Review of 'A Psalm for the Wild-Built' on 'Goodreads'

3 stars

I loved the setting of this book. This is a world where monks travel on bicycles pulling wagons behind them. They come into towns and set up small tea stations. They serve the exact tea blend that a person needs to help with their emotional needs. The service is a mix of therapy and just having a quiet space to sit and think for an hour. It is very peaceful.

Sibling Dex has worked hard to become the best tea monk. However, it isn’t satisfying them in the way that they thought it would. They want to take a side trip out into the wilds to an abandoned monastery they heard about. On the way, they meet a representative sent from the robots. Robots gained autonomy generations ago. They left human areas and haven’t been heard from since. Now one has been sent to see what is going on with …

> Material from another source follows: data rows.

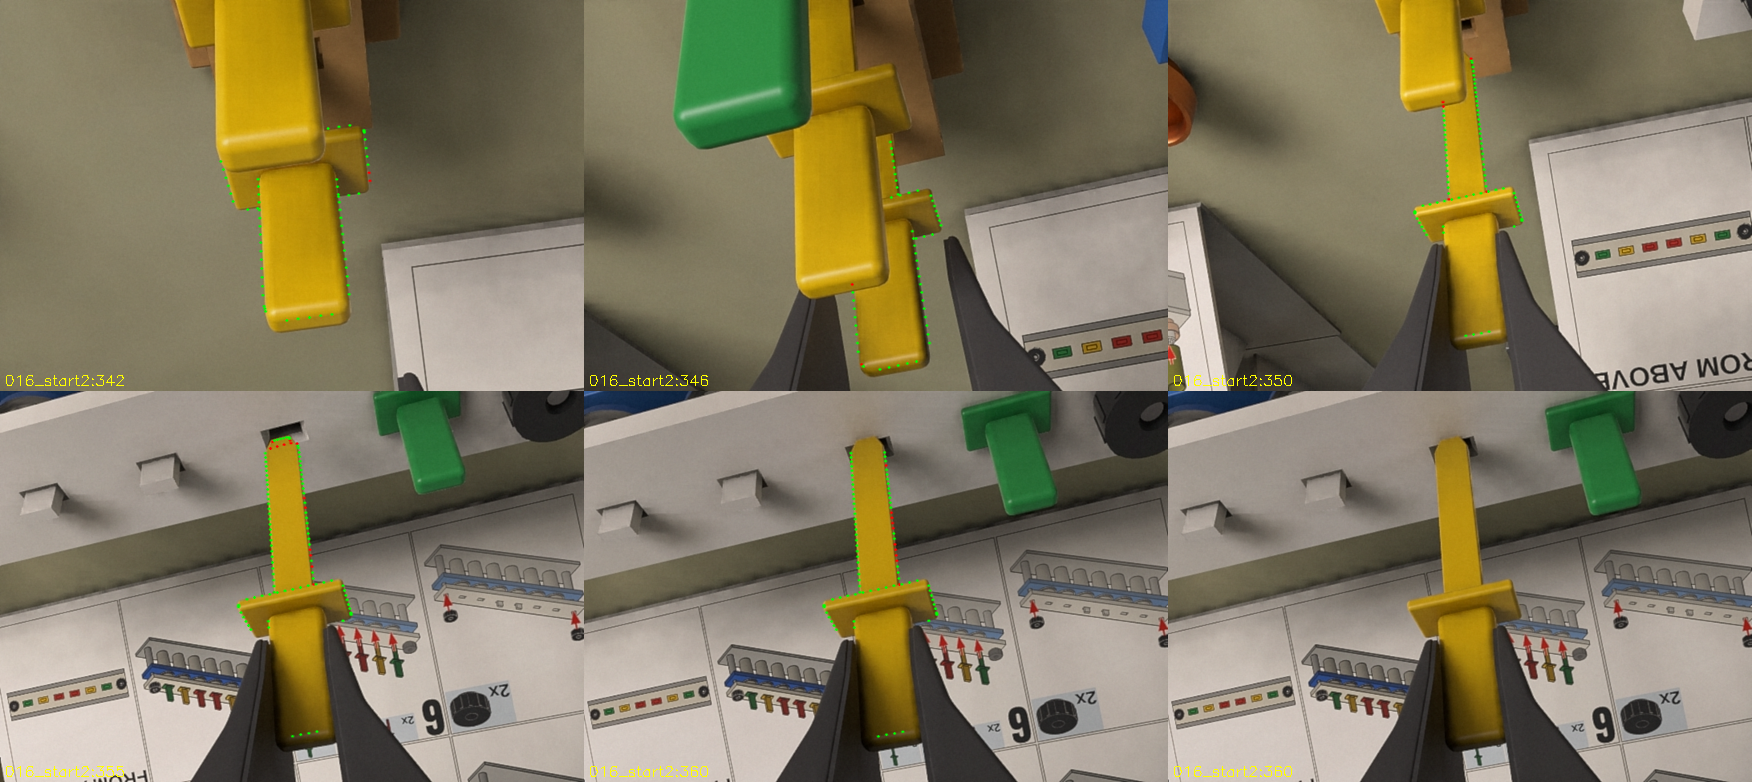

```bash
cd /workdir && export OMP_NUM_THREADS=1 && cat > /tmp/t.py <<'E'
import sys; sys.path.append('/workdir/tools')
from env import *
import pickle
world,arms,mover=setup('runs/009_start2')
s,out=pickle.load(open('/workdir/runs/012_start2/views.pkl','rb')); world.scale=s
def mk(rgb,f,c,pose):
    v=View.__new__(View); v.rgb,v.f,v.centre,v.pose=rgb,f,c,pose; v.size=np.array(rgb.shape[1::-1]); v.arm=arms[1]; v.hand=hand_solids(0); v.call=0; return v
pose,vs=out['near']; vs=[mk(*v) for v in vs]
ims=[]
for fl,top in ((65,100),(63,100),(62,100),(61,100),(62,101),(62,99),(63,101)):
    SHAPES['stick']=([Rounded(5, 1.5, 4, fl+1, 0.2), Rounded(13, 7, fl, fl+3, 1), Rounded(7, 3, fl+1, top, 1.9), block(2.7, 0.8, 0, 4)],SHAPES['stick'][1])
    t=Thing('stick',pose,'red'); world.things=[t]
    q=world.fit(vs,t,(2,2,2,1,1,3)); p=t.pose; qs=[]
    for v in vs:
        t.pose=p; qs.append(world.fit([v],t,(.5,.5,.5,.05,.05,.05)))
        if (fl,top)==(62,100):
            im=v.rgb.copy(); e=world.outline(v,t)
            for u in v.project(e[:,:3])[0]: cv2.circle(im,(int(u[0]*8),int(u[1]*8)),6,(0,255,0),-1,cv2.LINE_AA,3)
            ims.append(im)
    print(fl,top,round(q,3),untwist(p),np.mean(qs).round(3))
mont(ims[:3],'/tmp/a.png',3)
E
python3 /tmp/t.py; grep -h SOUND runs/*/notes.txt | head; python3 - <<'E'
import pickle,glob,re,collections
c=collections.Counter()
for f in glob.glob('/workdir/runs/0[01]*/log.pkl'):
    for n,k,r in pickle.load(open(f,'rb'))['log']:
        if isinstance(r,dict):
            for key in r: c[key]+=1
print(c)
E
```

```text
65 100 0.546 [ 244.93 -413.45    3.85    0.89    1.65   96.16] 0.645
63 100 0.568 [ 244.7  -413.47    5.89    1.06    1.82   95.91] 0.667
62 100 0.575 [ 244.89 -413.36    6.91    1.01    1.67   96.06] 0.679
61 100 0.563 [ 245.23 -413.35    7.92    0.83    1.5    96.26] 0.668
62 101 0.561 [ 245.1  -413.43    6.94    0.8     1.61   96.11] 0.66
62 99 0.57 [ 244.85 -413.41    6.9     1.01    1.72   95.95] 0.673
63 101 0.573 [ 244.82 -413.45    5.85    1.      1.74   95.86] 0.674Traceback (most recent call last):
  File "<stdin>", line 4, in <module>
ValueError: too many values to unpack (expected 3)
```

Humane sci-fi. With robots.

4 stars

There isn’t much I can add to loppear@bookwyrm.social’s review; once again, Chambers is simply wonderful. Here, she is running with the wholesome if slightly insipid promise for the future Solarpunk holds to explore human condition and (not entirely incidentally, I suspect) thumb a very long nose at the whole “machine uprising” crowd. I don’t know how someone can be so relentlessly, melancholically upbeat, but I do know I had to finish this before work, and that I had a little happy cry when I did.